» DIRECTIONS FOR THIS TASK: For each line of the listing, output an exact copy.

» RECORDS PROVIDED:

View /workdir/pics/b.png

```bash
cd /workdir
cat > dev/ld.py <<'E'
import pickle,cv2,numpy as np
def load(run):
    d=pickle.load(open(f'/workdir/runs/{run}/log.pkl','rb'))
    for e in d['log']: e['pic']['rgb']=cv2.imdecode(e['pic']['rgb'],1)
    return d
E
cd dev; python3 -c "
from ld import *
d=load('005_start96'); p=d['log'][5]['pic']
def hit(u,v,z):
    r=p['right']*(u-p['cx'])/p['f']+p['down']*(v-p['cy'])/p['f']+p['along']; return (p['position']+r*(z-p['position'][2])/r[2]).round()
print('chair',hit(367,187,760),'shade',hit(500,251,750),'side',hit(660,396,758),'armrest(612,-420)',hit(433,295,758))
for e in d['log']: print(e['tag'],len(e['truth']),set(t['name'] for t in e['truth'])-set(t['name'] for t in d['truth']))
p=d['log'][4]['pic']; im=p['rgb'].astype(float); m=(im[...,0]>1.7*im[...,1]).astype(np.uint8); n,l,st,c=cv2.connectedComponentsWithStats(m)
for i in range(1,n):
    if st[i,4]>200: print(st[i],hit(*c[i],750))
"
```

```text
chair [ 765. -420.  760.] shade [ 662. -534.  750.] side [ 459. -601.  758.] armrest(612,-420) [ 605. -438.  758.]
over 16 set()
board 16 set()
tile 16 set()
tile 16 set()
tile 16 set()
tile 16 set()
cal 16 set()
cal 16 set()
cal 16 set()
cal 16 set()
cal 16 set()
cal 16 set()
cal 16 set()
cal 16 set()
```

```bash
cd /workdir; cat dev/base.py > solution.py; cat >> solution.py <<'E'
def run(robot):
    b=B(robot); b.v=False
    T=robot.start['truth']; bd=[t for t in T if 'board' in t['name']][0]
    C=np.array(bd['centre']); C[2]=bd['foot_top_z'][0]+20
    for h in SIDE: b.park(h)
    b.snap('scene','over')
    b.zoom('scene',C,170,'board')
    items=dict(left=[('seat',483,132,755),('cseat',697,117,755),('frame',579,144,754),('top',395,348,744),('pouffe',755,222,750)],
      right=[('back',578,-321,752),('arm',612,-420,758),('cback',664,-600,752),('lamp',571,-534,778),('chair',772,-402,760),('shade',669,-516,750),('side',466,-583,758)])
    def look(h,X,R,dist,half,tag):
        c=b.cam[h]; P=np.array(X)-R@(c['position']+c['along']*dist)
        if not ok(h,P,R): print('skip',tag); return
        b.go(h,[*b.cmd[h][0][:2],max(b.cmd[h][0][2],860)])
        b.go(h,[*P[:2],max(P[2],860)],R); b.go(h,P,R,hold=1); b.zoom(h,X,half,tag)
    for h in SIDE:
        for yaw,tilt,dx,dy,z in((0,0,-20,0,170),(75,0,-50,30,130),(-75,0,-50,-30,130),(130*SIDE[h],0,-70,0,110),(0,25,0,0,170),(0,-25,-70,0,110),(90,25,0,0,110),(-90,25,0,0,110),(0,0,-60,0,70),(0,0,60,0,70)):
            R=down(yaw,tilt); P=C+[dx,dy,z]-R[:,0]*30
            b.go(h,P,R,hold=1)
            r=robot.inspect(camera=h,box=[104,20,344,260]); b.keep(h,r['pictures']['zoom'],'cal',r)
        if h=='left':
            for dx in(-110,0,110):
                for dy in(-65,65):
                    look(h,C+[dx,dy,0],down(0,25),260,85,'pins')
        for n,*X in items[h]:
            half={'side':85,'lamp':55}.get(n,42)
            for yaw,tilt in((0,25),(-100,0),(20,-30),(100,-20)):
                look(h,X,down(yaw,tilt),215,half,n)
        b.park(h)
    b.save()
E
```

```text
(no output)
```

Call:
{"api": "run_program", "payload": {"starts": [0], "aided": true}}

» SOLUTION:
View /workdir/pics/b.png

```bash
cd /workdir
cat > dev/ld.py <<'E'
import pickle,cv2,numpy as np
def load(run):
    d=pickle.load(open(f'/workdir/runs/{run}/log.pkl','rb'))
    for e in d['log']: e['pic']['rgb']=cv2.imdecode(e['pic']['rgb'],1)
    return d
E
cd dev; python3 -c "
from ld import *
d=load('005_start96'); p=d['log'][5]['pic']
def hit(u,v,z):
    r=p['right']*(u-p['cx'])/p['f']+p['down']*(v-p['cy'])/p['f']+p['along']; return (p['position']+r*(z-p['position'][2])/r[2]).round()
print('chair',hit(367,187,760),'shade',hit(500,251,750),'side',hit(660,396,758),'armrest(612,-420)',hit(433,295,758))
for e in d['log']: print(e['tag'],len(e['truth']),set(t['name'] for t in e['truth'])-set(t['name'] for t in d['truth']))
p=d['log'][4]['pic']; im=p['rgb'].astype(float); m=(im[...,0]>1.7*im[...,1]).astype(np.uint8); n,l,st,c=cv2.connectedComponentsWithStats(m)
for i in range(1,n):
    if st[i,4]>200: print(st[i],hit(*c[i],750))
"
```

```text
chair [ 765. -420.  760.] shade [ 662. -534.  750.] side [ 459. -601.  758.] armrest(612,-420) [ 605. -438.  758.]
over 16 set()
board 16 set()
tile 16 set()
tile 16 set()
tile 16 set()
tile 16 set()
cal 16 set()
cal 16 set()
cal 16 set()
cal 16 set()
cal 16 set()
cal 16 set()
cal 16 set()
cal 16 set()
```

```bash
cd /workdir; cat dev/base.py > solution.py; cat >> solution.py <<'E'
def run(robot):
    b=B(robot); b.v=False
    T=robot.start['truth']; bd=[t for t in T if 'board' in t['name']][0]
    C=np.array(bd['centre']); C[2]=bd['foot_top_z'][0]+20
    for h in SIDE: b.park(h)
    b.snap('scene','over')
    b.zoom('scene',C,170,'board')
    items=dict(left=[('seat',483,132,755),('cseat',697,117,755),('frame',579,144,754),('top',395,348,744),('pouffe',755,222,750)],
      right=[('back',578,-321,752),('arm',612,-420,758),('cback',664,-600,752),('lamp',571,-534,778),('chair',772,-402,760),('shade',669,-516,750),('side',466,-583,758)])
    def look(h,X,R,dist,half,tag):
        c=b.cam[h]; P=np.array(X)-R@(c['position']+c['along']*dist)
        if not ok(h,P,R): print('skip',tag); return
        b.go(h,[*b.cmd[h][0][:2],max(b.cmd[h][0][2],860)])
        b.go(h,[*P[:2],max(P[2],860)],R); b.go(h,P,R,hold=1); b.zoom(h,X,half,tag)
    for h in SIDE:
        for yaw,tilt,dx,dy,z in((0,0,-20,0,170),(75,0,-50,30,130),(-75,0,-50,-30,130),(130*SIDE[h],0,-70,0,110),(0,25,0,0,170),(0,-25,-70,0,110),(90,25,0,0,110),(-90,25,0,0,110),(0,0,-60,0,70),(0,0,60,0,70)):
            R=down(yaw,tilt); P=C+[dx,dy,z]-R[:,0]*30
            b.go(h,P,R,hold=1)
            r=robot.inspect(camera=h,box=[104,20,344,260]); b.keep(h,r['pictures']['zoom'],'cal',r)
        if h=='left':
            for dx in(-110,0,110):
                for dy in(-65,65):
                    look(h,C+[dx,dy,0],down(0,25),260,85,'pins')
        for n,*X in items[h]:
            half={'side':85,'lamp':55}.get(n,42)
            for yaw,tilt in((0,25),(-100,0),(20,-30),(100,-20)):
                look(h,X,down(yaw,tilt),215,half,n)
        b.park(h)
    b.save()
E
```

```text
(no output)
```

Call:
{"api": "run_program", "payload": {"starts": [0], "aided": true}}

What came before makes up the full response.